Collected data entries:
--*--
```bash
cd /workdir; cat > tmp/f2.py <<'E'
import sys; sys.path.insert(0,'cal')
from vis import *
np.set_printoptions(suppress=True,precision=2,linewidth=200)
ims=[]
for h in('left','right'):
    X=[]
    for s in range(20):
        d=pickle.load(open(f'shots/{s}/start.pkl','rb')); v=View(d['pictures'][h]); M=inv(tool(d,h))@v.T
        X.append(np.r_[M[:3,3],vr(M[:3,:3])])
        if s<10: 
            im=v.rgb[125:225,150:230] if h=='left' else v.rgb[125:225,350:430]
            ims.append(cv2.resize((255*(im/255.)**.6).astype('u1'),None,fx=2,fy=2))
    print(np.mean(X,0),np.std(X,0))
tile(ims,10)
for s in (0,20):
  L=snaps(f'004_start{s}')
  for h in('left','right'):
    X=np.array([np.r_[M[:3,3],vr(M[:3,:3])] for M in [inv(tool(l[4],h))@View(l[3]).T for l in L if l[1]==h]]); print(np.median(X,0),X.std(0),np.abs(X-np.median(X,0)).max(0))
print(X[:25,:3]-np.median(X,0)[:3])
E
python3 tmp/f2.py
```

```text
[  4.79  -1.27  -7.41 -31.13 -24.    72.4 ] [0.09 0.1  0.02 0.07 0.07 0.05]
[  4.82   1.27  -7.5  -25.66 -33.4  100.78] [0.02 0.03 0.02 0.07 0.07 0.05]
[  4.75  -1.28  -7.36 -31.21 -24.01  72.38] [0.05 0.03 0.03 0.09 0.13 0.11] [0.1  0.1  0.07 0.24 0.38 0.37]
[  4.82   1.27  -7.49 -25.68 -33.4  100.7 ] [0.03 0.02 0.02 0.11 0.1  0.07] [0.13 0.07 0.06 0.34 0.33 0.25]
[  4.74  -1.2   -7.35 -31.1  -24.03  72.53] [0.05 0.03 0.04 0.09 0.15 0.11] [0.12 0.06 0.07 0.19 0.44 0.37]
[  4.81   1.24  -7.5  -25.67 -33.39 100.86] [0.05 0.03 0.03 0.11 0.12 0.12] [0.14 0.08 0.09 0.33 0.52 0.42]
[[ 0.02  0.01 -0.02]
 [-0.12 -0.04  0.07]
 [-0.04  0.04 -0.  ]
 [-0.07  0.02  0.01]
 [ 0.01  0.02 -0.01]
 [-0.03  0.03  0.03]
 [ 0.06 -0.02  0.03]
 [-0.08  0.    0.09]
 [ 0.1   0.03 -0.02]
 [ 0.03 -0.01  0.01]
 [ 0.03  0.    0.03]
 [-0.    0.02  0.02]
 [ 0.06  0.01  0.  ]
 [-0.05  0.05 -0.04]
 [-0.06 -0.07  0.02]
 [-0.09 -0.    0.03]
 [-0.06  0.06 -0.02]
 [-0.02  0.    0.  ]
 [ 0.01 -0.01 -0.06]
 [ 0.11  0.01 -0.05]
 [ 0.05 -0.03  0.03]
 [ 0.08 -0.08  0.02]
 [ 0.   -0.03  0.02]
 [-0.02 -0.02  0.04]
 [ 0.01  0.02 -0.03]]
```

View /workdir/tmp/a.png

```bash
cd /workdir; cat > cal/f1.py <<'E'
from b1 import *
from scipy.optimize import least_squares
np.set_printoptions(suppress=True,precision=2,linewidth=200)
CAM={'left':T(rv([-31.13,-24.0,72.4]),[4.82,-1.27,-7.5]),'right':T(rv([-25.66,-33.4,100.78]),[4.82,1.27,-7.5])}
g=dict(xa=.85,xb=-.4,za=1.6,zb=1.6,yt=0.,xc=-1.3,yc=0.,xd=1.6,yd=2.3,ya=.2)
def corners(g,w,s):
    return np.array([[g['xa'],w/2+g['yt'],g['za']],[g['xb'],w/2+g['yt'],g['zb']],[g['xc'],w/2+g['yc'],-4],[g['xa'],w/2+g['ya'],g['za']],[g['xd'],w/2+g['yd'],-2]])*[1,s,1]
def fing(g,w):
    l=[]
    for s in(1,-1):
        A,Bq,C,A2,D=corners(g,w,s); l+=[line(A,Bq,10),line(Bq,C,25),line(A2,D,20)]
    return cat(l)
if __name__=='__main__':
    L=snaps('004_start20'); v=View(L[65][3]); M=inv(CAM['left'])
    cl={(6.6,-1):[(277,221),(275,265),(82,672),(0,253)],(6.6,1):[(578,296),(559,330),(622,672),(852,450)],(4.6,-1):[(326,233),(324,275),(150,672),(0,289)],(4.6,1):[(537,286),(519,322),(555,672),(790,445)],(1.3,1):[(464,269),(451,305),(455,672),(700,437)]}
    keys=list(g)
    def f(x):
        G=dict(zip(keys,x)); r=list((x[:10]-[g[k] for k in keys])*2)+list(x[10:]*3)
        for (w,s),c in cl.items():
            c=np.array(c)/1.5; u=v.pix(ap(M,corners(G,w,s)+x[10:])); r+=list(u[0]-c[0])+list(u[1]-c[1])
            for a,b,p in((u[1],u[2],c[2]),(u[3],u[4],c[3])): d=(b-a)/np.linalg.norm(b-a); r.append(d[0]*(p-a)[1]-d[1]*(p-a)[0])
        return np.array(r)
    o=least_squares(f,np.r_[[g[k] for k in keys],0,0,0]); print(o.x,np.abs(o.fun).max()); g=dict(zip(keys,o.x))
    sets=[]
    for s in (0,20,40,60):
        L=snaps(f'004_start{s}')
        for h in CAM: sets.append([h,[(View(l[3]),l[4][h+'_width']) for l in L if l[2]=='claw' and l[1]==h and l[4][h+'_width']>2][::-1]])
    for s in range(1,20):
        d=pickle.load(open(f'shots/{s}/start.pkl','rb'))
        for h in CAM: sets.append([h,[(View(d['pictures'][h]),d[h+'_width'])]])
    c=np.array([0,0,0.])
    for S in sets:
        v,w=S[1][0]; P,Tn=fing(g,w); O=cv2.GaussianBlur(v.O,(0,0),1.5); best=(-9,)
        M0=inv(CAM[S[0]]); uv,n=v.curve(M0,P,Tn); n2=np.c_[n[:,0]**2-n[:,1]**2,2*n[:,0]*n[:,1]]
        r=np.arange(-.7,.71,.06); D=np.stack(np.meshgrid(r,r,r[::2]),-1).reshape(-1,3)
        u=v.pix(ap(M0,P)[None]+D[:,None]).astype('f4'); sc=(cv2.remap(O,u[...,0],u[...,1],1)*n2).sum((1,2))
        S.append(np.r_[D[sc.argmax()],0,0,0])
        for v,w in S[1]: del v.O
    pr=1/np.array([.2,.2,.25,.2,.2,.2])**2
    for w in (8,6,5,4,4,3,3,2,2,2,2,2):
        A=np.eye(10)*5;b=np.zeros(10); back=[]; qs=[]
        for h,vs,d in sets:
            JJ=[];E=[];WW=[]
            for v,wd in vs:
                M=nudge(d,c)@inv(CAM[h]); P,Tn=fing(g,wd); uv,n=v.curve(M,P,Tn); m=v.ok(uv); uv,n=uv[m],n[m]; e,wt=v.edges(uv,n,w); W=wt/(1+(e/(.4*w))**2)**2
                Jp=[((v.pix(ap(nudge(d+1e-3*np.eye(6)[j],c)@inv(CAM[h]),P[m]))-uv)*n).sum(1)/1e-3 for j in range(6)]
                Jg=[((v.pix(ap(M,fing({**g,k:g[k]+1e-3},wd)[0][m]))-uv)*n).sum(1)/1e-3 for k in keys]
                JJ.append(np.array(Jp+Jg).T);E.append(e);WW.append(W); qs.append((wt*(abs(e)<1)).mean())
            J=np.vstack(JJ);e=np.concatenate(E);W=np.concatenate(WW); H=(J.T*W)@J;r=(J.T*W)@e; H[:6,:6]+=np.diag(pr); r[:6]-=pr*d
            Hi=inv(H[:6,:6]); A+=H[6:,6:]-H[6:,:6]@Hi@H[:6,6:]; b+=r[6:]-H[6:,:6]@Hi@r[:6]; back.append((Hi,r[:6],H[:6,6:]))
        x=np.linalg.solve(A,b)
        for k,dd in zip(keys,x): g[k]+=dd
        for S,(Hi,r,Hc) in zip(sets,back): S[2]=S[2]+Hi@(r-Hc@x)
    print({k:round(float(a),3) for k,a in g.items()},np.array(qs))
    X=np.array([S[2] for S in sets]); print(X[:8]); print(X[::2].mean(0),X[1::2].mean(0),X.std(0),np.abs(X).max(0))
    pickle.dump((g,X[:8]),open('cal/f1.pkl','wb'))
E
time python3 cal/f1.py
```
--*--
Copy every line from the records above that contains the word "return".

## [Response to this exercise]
    return np.array([[g['xa'],w/2+g['yt'],g['za']],[g['xb'],w/2+g['yt'],g['zb']],[g['xc'],w/2+g['yc'],-4],[g['xa'],w/2+g['ya'],g['za']],[g['xd'],w/2+g['yd'],-2]])*[1,s,1]
    return cat(l)
        return np.array(r)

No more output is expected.